Abstract 358: Pacemaker Induced Transient Asynchrony (PITA) Restores Contractile Reserve in Synchronous Heart Failure

Abstract

Heart failure (HF) with dyssynchrony treated with biventricular pacing (CRT) displays enhanced global and cellular function even compared to always synchronous HF. This suggests while HF is worsened by sustained dyssynchrony, it may paradoxically be improved by brief periods of Pacemaker Induced Transient Asynchrony (PITA). We tested this hypothesis in dogs tachypaced for 6 wks to induce HF. The HF group received atrial pacing and was compared to PITA (atrial pacing during day; right ventricular pacing, producing dyssynchrony, from 0000-0600). PITA blunted dilation (end diastolic and end systolic volumes reduced by 11 and 19%, respectively), reduced end-diastolic pressures from 22 to 13 mmHg, and improved the contractile response to dobutamine by 29%. Myocyte sarcomere shortening and calcium transient amplitude were depressed in HF and little improved by β adrenergic (βA) stimulation. PITA improved baseline function slightly, but virtually restored βA stimulated reserve. Membrane βA receptor density increased with PITA by 36% as well. Another contributor to the change in functional reserve was found in myofilament maximal calcium activated force (Fmax) normalized to cell cross sectional area (CSA). This declined ~40% in HF vs. Control, but was fully restored by PITA. However, as CSA was greater in HF and normalized by PITA, raw Fmax was similar despite hypertrophy in HF, suggesting HF myocytes had dysfunctional myofilaments, which PITA prevented. Electron microscopy confirmed normal myofilament structure in Control and PITA, whereas 40% of HF sarcomeres displayed deteriorated z-disks and loss of normal registration of the thick and thin filaments.
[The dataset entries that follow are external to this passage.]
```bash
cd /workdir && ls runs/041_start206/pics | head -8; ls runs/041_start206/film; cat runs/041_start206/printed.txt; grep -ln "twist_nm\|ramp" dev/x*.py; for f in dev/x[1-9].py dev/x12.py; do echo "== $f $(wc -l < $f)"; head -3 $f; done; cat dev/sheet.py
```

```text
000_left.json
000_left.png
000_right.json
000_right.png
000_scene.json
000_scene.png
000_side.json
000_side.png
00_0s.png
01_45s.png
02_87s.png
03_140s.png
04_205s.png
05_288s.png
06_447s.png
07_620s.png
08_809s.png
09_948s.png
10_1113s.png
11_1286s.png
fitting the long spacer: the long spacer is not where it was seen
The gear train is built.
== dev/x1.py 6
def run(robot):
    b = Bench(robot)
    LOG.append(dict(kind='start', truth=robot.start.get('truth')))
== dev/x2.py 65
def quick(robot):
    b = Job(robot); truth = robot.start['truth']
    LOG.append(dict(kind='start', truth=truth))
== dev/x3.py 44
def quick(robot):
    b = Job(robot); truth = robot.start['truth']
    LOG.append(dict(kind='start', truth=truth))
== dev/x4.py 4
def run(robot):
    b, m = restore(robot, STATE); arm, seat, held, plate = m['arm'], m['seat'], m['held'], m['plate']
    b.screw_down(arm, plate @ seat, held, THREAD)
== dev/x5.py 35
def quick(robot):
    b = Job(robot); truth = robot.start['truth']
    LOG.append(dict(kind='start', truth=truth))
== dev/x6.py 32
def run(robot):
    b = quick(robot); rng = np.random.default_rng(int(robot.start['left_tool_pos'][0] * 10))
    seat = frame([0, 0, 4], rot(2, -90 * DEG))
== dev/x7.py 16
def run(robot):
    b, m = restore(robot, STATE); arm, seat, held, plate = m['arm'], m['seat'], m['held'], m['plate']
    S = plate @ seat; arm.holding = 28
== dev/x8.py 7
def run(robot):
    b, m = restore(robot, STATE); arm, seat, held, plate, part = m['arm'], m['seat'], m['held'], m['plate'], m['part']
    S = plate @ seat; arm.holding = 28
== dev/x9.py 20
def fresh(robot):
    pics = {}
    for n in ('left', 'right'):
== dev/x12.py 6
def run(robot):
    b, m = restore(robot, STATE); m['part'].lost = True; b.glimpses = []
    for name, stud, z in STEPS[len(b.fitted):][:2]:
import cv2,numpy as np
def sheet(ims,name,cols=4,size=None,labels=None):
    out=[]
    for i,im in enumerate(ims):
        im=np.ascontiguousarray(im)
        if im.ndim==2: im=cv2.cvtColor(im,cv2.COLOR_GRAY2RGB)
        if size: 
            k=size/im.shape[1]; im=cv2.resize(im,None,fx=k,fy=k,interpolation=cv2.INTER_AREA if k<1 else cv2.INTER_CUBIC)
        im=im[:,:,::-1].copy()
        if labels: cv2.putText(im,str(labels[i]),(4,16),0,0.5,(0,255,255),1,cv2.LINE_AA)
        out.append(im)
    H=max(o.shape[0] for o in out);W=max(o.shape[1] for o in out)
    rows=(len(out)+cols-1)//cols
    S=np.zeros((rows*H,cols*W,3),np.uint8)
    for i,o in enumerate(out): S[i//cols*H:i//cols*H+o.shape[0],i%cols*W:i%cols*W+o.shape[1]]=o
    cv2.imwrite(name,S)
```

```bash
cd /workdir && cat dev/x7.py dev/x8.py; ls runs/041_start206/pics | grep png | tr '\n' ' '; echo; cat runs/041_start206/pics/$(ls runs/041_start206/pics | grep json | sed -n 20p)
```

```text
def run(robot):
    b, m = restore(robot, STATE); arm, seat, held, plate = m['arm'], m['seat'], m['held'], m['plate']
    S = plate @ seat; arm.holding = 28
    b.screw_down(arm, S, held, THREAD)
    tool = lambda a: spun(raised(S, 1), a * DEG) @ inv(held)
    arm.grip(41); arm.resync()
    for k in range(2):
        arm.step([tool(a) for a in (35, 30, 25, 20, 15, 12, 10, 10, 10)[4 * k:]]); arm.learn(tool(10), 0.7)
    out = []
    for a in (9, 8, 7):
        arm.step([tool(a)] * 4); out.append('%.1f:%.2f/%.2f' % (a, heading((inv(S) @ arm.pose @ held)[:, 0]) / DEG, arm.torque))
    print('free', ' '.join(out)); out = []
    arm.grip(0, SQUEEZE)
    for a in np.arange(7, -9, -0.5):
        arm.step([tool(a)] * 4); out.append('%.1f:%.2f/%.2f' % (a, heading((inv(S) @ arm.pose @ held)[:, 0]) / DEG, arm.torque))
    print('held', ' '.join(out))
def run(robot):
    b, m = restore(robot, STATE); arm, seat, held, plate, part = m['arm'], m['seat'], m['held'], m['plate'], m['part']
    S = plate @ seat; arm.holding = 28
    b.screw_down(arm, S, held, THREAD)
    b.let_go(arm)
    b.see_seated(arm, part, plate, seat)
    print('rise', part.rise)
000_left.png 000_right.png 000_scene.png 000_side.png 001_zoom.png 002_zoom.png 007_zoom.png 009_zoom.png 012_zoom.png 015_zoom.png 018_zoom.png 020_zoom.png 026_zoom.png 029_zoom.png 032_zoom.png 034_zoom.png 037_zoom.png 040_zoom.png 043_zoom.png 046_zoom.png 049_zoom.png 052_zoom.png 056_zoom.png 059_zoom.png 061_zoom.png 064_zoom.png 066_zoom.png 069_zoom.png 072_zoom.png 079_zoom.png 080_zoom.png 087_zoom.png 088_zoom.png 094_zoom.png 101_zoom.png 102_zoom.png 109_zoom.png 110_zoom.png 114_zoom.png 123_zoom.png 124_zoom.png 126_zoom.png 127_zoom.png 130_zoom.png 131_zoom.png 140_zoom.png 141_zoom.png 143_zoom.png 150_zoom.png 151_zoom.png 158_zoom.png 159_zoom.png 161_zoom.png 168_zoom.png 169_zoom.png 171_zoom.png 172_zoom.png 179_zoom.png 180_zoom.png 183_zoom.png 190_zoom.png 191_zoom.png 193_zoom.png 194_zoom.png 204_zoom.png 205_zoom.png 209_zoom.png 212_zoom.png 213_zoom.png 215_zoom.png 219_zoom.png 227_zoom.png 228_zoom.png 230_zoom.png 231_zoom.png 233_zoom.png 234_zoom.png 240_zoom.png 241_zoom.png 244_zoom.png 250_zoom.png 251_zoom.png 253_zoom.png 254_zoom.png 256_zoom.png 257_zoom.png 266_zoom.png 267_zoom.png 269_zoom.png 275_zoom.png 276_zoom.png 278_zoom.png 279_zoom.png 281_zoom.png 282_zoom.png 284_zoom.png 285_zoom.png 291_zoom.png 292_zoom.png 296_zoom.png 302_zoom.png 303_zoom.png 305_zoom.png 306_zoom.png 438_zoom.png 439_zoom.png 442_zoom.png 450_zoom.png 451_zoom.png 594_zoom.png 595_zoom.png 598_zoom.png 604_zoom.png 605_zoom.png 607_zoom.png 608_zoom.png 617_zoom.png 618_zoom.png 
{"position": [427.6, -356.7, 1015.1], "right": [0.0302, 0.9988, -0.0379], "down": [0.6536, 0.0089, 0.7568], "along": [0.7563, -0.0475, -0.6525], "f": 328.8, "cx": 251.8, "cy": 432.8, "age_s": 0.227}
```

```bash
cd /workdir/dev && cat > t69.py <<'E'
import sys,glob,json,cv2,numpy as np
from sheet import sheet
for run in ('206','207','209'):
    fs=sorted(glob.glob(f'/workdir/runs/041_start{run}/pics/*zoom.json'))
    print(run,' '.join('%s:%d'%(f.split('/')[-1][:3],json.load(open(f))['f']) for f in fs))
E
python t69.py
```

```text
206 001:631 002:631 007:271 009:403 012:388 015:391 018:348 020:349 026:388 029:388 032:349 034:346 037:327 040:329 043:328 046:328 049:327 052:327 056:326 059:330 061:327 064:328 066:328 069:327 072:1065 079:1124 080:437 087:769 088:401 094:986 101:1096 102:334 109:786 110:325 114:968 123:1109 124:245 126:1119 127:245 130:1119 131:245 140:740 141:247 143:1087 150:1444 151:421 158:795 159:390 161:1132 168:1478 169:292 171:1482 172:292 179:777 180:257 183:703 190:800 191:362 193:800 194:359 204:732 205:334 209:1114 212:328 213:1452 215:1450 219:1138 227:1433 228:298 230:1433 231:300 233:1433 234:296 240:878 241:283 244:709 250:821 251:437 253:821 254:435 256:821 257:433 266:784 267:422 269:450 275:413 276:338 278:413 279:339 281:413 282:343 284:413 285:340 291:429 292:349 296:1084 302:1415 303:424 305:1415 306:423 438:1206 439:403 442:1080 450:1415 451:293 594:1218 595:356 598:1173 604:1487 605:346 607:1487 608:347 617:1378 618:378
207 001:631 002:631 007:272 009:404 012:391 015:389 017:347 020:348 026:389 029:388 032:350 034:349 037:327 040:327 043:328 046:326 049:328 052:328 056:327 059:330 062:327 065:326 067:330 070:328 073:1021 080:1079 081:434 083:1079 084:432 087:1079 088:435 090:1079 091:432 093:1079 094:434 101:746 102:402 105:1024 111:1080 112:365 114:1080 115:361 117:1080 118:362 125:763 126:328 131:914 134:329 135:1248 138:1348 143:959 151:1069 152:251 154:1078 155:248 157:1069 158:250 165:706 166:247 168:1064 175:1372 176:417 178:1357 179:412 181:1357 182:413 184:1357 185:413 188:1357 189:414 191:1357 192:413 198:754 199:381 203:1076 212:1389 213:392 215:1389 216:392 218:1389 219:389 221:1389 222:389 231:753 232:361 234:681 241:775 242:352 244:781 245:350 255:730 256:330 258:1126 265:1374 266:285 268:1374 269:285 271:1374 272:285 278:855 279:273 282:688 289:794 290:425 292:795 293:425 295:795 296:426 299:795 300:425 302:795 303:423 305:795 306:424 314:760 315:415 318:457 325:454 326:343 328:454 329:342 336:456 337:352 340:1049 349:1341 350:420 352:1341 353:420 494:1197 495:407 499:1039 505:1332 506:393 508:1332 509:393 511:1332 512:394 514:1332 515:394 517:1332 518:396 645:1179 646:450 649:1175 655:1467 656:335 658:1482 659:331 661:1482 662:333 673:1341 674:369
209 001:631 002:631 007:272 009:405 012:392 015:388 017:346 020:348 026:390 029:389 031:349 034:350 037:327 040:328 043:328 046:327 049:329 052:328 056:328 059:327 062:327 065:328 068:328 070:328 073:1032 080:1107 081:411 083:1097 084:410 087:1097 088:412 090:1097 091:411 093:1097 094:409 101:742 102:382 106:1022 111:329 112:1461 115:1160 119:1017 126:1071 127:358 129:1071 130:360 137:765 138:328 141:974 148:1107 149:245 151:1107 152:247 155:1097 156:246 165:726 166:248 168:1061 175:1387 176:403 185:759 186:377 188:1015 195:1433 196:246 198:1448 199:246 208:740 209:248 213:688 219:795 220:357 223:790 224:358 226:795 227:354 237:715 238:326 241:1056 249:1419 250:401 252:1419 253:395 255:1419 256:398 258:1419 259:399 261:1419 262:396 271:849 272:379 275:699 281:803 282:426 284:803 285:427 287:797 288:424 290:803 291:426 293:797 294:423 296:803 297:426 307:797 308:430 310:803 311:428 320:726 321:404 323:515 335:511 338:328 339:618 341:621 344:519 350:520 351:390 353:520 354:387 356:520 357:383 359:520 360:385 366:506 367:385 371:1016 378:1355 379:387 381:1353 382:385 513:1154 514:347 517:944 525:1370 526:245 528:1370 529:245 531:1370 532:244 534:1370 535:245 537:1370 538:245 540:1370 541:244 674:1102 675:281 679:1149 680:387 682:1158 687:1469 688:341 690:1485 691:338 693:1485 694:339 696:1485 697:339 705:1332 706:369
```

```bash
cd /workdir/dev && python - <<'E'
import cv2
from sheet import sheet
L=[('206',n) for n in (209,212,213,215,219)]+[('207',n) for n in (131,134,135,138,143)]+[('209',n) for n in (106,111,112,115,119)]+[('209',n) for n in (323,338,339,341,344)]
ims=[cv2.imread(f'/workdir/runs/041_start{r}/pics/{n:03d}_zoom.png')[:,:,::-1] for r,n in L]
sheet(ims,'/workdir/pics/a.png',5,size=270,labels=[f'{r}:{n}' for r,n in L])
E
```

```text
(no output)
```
In HF, 39% of HF isolated myofibrils produced virtually zero maximal force, whereas Control and PITA fibers functioned normally. Thus, there are two populations of myofibrils within HF hypertrophied cells, with ~40% structurally and functionally disrupted. PITA reverses this to restore force-calcium activation and with improved βA receptor signaling, restores functional reserve, suppressing chronic maladaptive remodeling. This surprising finding indicates PITA can ameliorate HF pathobiology and improve reserve function. Further studies are needed to test if such benefits translate to humans.